Italians are all born film actors [and] were quite hands-on about the whole thing.... Wyler would say, “Good, that's it, print it.” They might say, “No, no, no, let's have another one.” Or Wyler would say, “Let's do it again,” and they'd say, “No, no,
molto bene
!”—they wanted to print that one. And Wyler usually followed their advice.
50
The single most famous scene in
Roman Holiday
is the one in which Peck and Hepburn dare each other to stick a hand inside the mouth of an ancient Roman cave dragon: To get a spontaneous reaction, Peck resorted to an old vaudeville trick—drawing his hand up into his cuff so that it looked severed. Unforewarned, Audrey reacted perfectly, with a shriek. “It was the only scene Wyler ever did in one take,” she said.
51
Peck recalls “a girl who was good at everything except shedding tears—wacky and funny, a very lovable girl who was always making faces and doing backflips and clowning around. But when it came to a poignant scene, she couldn't find that within herself; she just couldn't find the right kind of emotion.”
52
He was referring to one of the most touching final scenes in which the princess must leave the journalist and return to royal imprisonment.
“I don't know how to say goodbye,” she says. “I can't think of any words.”
“Don't try,” he replies, as the music swells.
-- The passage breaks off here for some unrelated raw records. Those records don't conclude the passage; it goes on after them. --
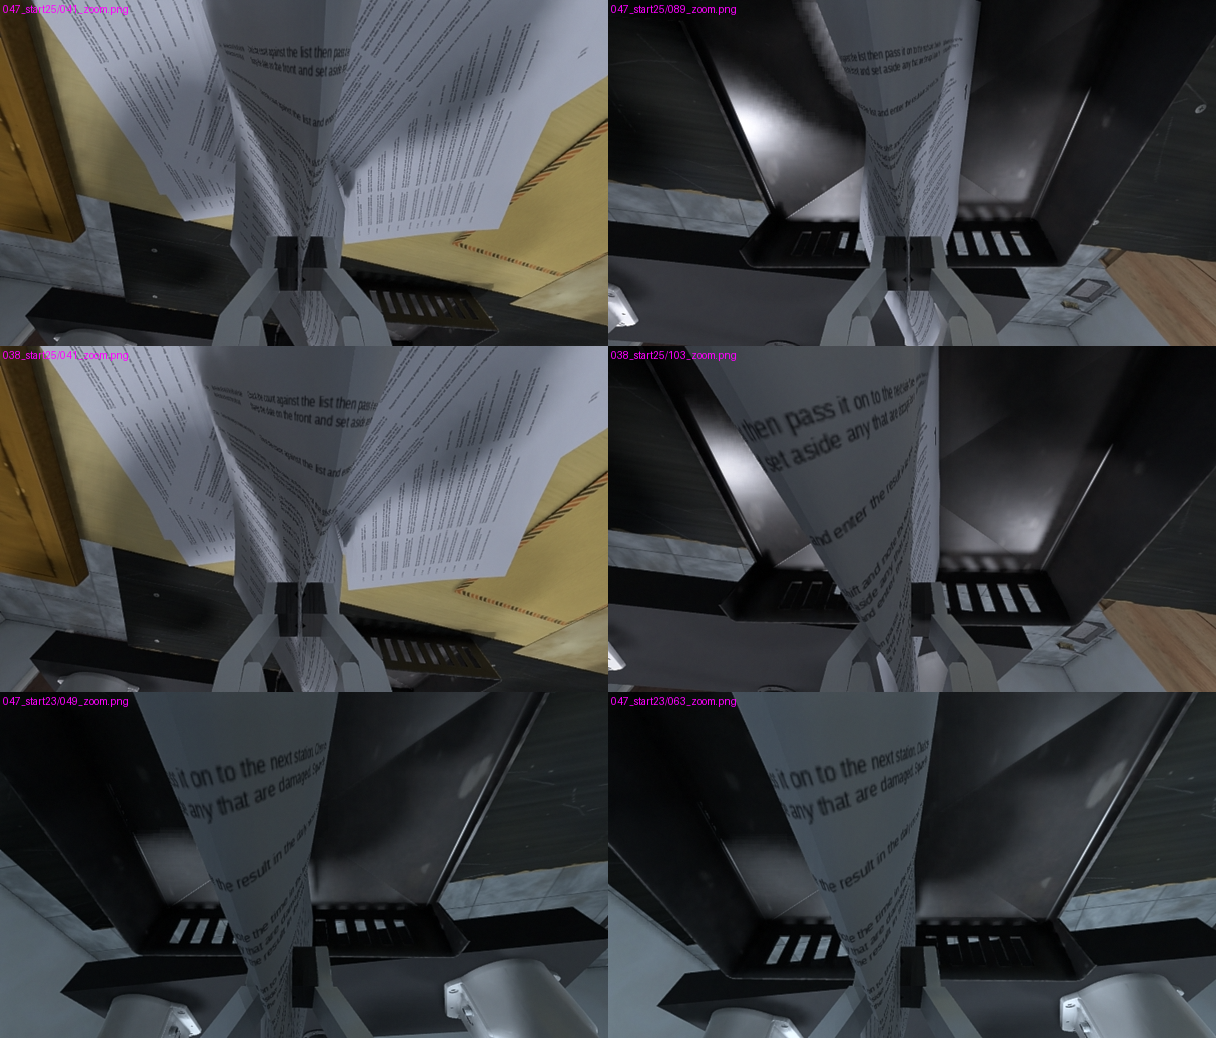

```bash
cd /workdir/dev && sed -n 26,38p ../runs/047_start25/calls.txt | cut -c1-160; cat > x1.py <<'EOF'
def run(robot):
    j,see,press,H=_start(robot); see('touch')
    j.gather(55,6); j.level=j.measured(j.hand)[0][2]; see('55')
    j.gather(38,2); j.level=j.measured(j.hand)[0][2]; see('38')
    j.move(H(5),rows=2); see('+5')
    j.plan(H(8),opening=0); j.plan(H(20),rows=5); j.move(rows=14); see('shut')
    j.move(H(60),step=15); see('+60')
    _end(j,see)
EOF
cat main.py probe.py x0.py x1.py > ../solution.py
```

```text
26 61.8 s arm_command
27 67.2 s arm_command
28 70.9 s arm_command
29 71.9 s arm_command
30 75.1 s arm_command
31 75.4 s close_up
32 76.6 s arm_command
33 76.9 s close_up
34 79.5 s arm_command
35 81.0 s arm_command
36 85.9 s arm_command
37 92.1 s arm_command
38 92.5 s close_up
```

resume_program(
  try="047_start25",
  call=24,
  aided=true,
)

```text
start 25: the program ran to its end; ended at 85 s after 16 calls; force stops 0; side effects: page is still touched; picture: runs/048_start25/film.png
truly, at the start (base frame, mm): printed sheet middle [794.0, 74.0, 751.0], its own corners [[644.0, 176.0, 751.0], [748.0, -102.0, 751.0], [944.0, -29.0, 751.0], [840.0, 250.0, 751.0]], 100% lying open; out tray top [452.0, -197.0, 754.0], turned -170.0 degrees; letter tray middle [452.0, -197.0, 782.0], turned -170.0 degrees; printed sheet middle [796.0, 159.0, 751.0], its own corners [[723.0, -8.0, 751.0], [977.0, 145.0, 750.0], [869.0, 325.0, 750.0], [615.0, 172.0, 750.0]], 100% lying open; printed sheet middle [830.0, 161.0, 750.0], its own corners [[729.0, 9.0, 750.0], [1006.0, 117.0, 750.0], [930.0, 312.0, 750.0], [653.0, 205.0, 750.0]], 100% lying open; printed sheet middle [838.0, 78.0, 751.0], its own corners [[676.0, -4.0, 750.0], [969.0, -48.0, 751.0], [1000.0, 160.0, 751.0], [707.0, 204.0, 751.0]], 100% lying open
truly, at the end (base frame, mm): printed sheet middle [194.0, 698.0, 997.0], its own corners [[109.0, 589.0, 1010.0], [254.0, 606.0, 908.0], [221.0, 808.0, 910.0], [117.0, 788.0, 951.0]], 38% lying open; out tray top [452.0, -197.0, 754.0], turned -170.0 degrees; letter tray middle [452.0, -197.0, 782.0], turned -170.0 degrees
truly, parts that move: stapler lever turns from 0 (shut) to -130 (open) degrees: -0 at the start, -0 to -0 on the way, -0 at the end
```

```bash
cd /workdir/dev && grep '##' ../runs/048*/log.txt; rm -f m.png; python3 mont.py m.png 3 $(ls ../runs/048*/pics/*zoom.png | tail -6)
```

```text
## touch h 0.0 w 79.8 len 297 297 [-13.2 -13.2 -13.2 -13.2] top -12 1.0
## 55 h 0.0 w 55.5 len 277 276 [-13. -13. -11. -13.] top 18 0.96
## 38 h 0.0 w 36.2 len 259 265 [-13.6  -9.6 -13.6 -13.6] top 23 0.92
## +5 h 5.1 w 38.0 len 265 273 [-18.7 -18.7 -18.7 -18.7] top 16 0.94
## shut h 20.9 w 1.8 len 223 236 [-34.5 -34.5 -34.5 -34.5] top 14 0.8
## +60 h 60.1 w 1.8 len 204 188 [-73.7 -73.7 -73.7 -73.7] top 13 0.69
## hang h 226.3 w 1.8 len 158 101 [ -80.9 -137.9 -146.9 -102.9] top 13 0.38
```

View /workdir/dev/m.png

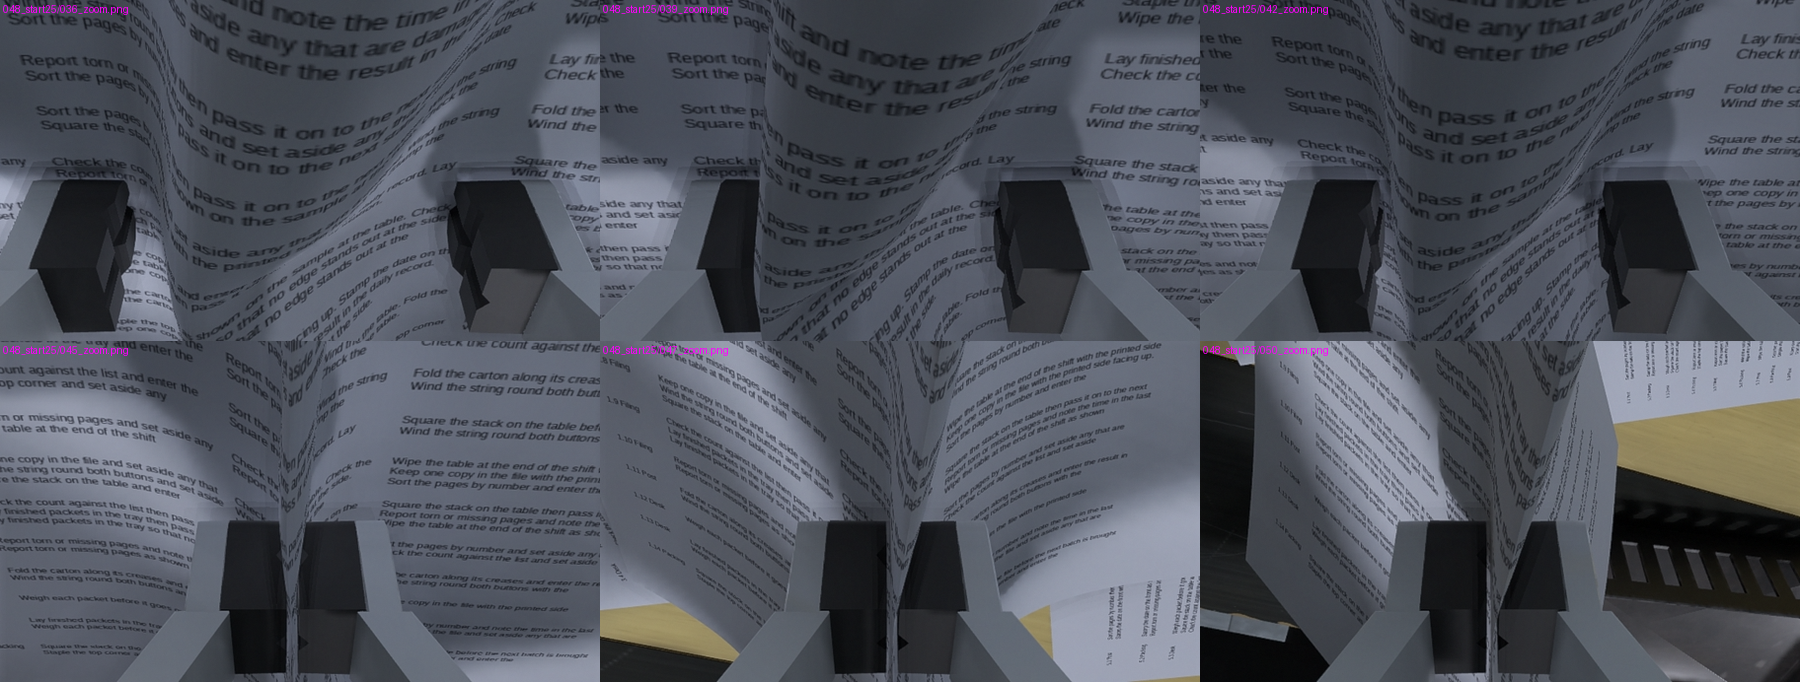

It seemed straightforward, but “I had no idea how to come by those tears,” Audrey recalled. “The night was getting longer and longer, and Willy was waiting. Out of the blue, he came over and gave me hell. ‘We can't stay here all night. Can't you cry, for God's sake?' He'd never spoken to me like that, ever, during the picture. He'd been so nice and gentle. I broke into such sobs and he shot the scene and that was it. Afterwards he said, ‘I'm sorry, but I had to get you to do it somehow.'”
53
Years later, when a BBC interviewer asked how much she had learned from Wyler, Audrey replied, “I'd say almost everything. His attitude was that only simplicity and the truth count. It has to come from the inside. You can't fake it. That is something I long remembered.”
Then and thereafter, Audrey did not watch the rushes, but Wyler did: “She was every eager young girl who has ever come to Rome for the first time and I, crusty veteran that I was, felt tears in my eyes watching her. Audrey was the spirit of youth—and I knew that very soon the entire world would fall in love with her, as all of us on the picture did.”
54
Gregory Peck was first among them. “It was my good luck,” he said, “during that wonderful summer in Rome, to be the first of her screen fellows, to hold out my hand, and help her keep her balance as she did her spins and pirouettes. Those months [were] probably the happiest experience I ever had making movies.”
55
Peck, her screen lover, was friendly with James Hanson, her offscreen lover, who was present and accounted for on the
Roman Holiday
set. “I was able to spend time with her in the flat that the company found for her and her mother on the Via Boncompagni,” says Hanson. “They would do shots of Audrey, and Greg would be in a trailer waiting to do his stuff. He and I would go into the Caffé Greco on the Via Condotti and play gin rummy for hours. I enjoyed being there, encouraging her and watching her. We were going to be married as soon as Roman Holiday was finished. All the plans were made.”